On the other hand, investors themselves will likely be demanding payment systems that are more transparent and more “localised” (subject to prescribed neighbourhoods, as some in the US are, where people are known to each other and identify with the project, thus maximising accountabilities), with perhaps systems offering “public feedback” (like eBay). Investor reporting responsibilities will also have to be clear and perhaps signed up for.
In conclusion, for social enterprise, CSEF will enable substantial funding beyond the current philanthropic and Government sources currently being accessed.

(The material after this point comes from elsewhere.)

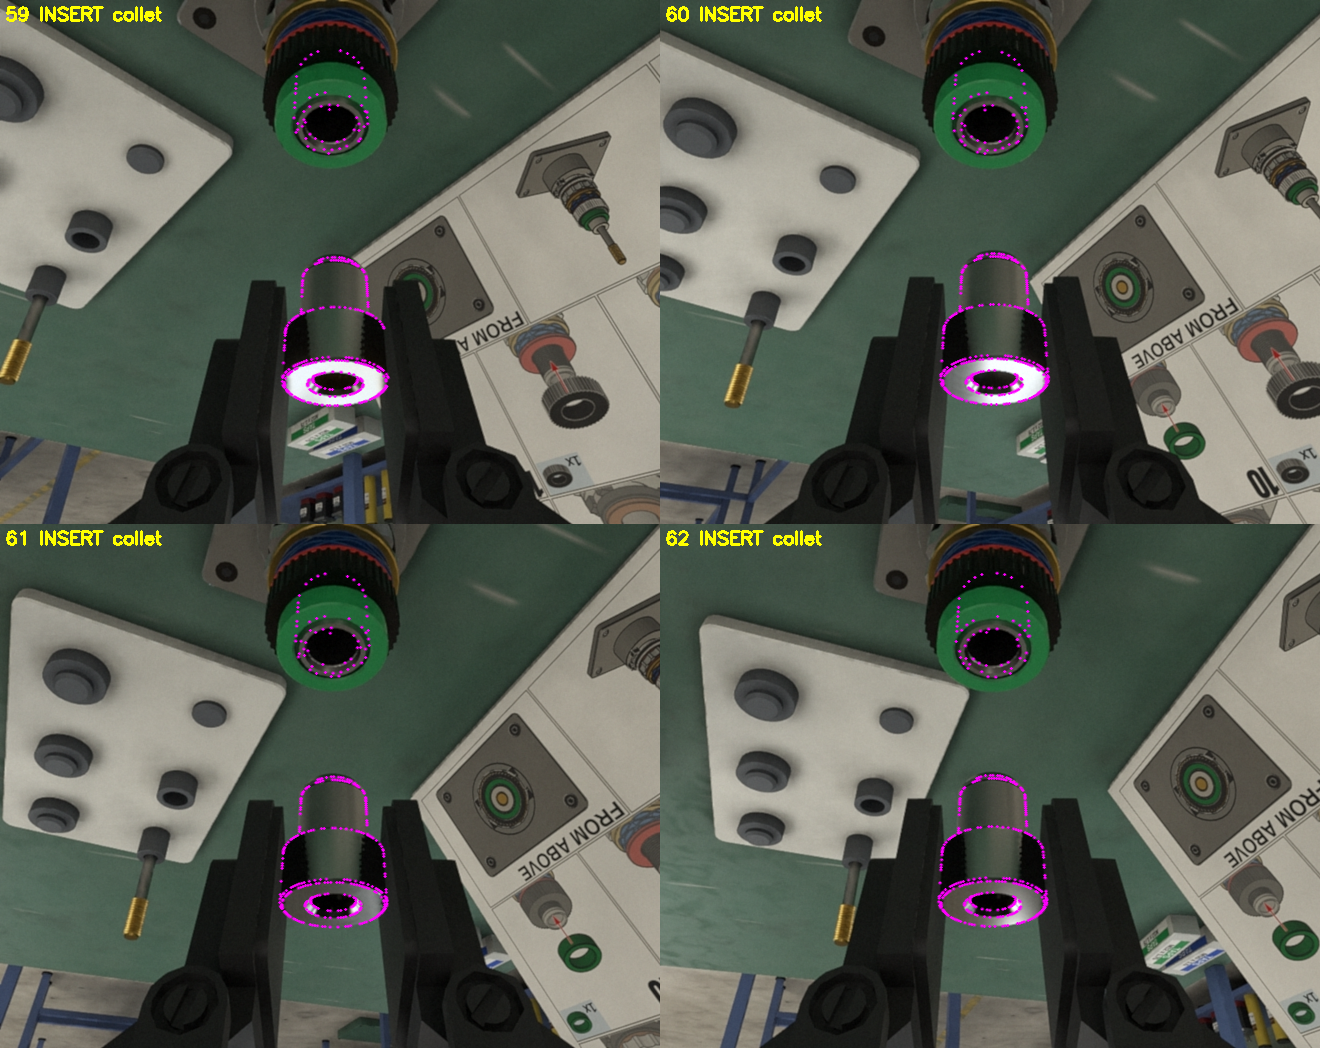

It will substantially increase seed funding for start-ups, along with patient capital for the more creative and innovative projects which might have a much longer time-frame for breaking even.
CSEF will no doubt evolve over time – as will the regulatory framework – with it hopefully becoming a lot cheaper and easier as worries about ‘fraud’ and ‘villains’ are seen to be largely unrealised.
CSEF must become something for everyone, not just the well-off ‘investing community’. This will happen only so long as those balanced limits and conditions are applied with regard to fraud and increased risk.
A more supportive approach to CSEF could really encourage ordinary people to ‘get back’ to investing in their local economies, with this becoming potentially the major source of funds for social enterprises and community owned businesses in future.
The rise of CSEF is indicative of increasing interest from the general community to be personally involved in social and caused related enterprises. It needs to be opened up by Governments to enable it to reach its full potential. Making a submission to the latest of the Government’s CSEF reviews would be one way of bringing to notice this potential.
About the author: Alan Greig is a Board member Employee Ownership Australia Ltd, a Director of The Mercury Centre Cooperative Ltd and Co-ordinator of the Social Enterprise Legal Models Working Group. He is not a lawyer, so the above represents opinion only.